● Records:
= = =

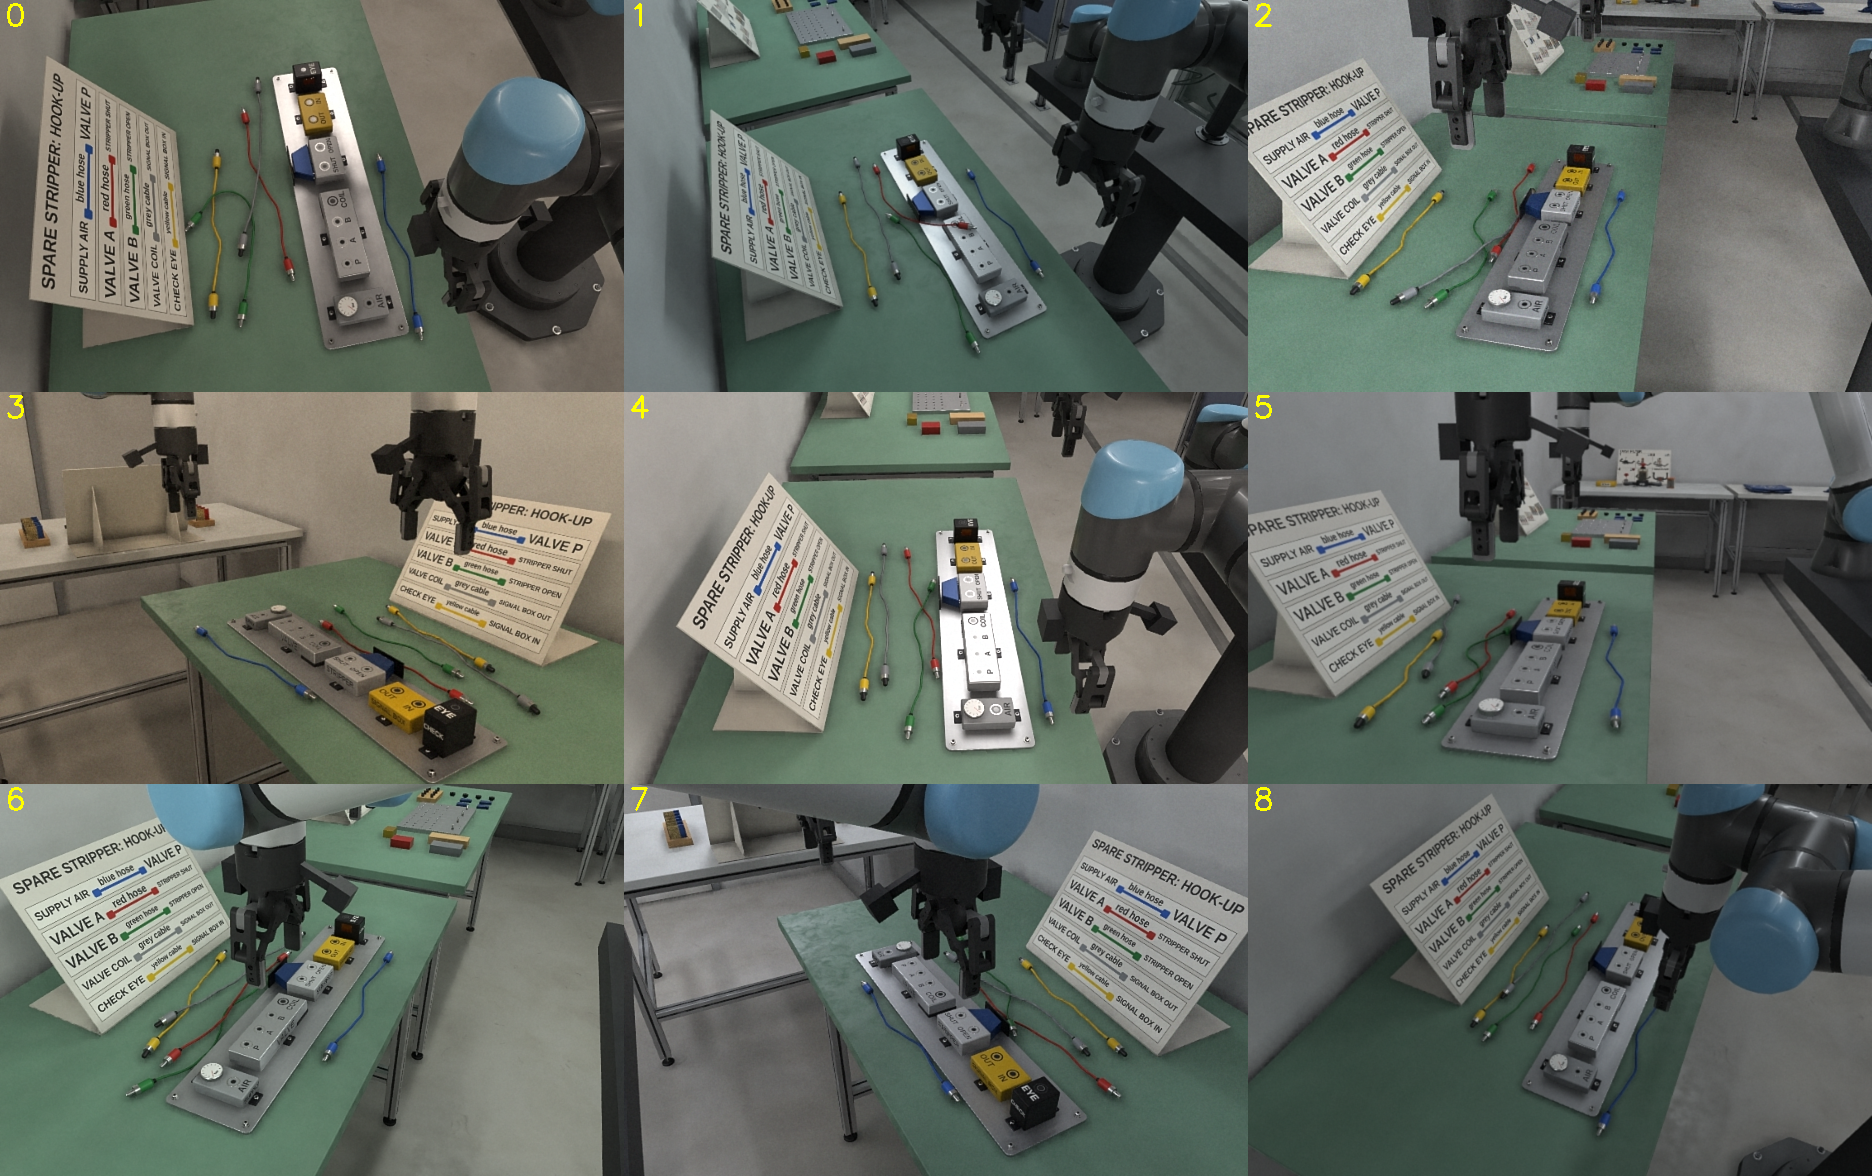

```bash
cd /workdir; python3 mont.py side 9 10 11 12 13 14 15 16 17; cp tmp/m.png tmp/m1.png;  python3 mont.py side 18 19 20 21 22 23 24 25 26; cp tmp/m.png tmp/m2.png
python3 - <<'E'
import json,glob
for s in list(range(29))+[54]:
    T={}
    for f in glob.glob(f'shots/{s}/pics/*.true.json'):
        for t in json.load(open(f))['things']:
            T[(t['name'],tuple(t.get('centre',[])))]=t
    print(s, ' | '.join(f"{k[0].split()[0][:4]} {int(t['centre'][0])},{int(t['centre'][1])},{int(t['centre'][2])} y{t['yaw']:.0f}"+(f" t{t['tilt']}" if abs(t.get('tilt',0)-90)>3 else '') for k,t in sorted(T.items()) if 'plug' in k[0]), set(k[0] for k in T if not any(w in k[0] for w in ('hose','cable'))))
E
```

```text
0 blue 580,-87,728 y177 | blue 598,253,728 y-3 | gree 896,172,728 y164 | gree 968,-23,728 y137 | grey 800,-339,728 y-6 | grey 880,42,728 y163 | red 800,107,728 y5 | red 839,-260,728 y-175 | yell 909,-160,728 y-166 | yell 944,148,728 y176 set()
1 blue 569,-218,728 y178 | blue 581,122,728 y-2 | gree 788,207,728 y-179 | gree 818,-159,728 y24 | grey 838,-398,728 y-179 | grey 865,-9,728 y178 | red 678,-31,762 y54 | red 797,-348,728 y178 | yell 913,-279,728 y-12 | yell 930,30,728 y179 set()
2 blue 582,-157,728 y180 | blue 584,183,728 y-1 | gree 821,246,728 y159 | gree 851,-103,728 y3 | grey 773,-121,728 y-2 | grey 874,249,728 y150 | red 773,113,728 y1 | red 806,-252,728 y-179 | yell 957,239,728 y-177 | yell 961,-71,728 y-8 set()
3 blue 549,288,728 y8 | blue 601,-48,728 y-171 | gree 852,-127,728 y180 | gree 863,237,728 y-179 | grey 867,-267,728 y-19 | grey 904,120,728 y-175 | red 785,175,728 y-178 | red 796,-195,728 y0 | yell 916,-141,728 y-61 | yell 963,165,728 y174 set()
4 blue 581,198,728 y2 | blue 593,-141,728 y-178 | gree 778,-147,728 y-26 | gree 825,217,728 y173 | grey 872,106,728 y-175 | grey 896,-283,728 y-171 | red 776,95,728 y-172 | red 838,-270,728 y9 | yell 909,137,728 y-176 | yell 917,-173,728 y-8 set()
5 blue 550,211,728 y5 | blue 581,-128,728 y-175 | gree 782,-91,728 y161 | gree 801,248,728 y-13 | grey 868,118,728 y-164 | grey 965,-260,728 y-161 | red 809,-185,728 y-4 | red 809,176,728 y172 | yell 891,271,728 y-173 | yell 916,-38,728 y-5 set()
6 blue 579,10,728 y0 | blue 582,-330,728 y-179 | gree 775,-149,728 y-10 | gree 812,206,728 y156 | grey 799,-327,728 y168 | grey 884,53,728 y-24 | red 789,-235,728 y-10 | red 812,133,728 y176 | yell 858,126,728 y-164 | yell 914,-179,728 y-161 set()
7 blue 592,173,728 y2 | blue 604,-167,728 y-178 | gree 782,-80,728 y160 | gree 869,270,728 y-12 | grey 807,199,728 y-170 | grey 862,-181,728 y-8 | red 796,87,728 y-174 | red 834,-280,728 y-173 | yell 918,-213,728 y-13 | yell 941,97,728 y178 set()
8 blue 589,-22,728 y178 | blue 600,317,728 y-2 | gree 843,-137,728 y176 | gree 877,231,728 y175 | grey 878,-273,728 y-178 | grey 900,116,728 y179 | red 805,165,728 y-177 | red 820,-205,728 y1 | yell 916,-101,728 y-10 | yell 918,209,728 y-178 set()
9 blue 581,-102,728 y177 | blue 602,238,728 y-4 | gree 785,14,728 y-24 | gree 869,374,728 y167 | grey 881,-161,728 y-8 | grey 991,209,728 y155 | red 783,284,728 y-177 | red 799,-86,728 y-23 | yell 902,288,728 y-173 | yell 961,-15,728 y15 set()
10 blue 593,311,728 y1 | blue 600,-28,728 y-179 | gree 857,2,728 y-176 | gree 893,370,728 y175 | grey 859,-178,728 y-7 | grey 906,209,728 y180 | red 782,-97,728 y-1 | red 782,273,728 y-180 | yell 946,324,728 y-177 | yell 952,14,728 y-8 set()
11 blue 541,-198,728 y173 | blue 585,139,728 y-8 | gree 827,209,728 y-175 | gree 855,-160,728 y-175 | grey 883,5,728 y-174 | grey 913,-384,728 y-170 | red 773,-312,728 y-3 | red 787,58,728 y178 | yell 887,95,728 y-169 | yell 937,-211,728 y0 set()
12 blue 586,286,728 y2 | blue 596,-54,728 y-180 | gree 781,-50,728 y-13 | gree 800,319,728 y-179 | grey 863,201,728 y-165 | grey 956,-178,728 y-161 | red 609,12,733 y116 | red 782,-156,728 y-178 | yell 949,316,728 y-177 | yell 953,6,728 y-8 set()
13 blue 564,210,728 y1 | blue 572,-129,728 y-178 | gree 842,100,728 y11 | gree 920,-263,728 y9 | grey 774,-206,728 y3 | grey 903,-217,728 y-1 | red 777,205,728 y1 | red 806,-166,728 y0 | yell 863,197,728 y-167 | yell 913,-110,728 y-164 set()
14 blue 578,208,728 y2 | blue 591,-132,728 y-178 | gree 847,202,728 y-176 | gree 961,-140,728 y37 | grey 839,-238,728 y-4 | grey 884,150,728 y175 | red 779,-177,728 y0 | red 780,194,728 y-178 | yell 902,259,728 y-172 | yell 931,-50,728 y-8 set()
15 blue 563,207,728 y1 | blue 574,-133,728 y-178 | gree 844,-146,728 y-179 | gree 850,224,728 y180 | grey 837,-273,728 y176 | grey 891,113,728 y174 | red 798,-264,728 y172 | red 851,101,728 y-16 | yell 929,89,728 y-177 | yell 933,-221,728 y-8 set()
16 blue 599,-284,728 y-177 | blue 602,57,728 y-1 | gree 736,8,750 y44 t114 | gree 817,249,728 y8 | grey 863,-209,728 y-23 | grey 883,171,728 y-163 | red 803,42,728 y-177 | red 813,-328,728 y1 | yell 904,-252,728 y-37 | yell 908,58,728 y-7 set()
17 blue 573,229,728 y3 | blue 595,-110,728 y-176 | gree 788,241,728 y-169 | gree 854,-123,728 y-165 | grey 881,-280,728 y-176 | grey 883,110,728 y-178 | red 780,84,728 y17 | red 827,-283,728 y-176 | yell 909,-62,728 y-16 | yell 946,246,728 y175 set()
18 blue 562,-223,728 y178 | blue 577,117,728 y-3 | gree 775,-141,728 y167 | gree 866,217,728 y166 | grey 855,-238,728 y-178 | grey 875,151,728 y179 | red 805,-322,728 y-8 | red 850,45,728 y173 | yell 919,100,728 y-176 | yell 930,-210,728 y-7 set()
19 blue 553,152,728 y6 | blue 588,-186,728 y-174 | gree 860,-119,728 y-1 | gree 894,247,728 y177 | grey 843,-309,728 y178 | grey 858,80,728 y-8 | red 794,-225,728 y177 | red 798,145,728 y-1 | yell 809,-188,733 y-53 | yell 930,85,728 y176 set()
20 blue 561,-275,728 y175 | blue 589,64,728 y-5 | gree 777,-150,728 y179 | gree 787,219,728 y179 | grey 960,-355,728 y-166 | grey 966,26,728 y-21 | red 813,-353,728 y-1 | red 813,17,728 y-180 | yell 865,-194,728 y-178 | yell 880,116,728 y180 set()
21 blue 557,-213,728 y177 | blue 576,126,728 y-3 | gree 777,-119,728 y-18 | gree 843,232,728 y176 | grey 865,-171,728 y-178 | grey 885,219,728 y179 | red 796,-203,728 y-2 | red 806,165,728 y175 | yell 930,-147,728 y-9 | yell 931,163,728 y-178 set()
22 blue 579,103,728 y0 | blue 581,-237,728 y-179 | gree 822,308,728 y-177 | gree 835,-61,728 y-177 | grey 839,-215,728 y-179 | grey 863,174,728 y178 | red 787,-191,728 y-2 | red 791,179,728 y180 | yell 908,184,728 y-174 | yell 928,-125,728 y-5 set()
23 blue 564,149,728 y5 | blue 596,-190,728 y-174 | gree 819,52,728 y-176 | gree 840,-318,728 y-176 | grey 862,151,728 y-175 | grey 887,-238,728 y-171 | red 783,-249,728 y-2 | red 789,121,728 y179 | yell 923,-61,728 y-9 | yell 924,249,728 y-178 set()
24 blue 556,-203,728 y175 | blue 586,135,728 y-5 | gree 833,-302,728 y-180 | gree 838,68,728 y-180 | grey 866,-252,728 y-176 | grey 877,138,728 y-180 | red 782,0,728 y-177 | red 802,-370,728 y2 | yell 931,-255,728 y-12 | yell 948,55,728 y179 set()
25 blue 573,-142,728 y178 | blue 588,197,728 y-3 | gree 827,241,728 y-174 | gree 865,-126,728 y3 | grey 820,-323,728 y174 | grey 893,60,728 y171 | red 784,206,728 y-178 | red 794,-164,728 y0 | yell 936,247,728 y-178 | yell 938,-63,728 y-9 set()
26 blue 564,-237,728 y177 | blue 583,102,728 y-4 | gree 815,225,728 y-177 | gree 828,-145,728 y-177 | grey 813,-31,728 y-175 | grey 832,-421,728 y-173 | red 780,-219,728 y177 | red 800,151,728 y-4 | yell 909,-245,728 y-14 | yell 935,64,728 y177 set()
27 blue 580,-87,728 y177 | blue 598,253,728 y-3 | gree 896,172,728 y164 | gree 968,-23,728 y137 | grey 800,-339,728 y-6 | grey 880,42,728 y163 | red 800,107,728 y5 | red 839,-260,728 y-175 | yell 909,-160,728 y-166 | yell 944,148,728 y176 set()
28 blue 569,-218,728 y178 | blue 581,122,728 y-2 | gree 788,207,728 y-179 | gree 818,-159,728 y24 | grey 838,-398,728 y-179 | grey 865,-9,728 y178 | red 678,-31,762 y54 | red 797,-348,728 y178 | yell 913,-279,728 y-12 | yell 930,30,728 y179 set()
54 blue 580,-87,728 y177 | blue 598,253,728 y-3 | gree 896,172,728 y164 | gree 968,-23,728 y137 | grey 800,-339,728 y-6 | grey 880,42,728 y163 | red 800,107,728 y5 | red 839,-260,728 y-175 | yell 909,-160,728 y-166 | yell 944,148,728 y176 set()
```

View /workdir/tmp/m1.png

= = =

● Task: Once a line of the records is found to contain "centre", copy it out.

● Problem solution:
            T[(t['name'],tuple(t.get('centre',[])))]=t
    print(s, ' | '.join(f"{k[0].split()[0][:4]} {int(t['centre'][0])},{int(t['centre'][1])},{int(t['centre'][2])} y{t['yaw']:.0f}"+(f" t{t['tilt']}" if abs(t.get('tilt',0)-90)>3 else '') for k,t in sorted(T.items()) if 'plug' in k[0]), set(k[0] for k in T if not any(w in k[0] for w in ('hose','cable'))))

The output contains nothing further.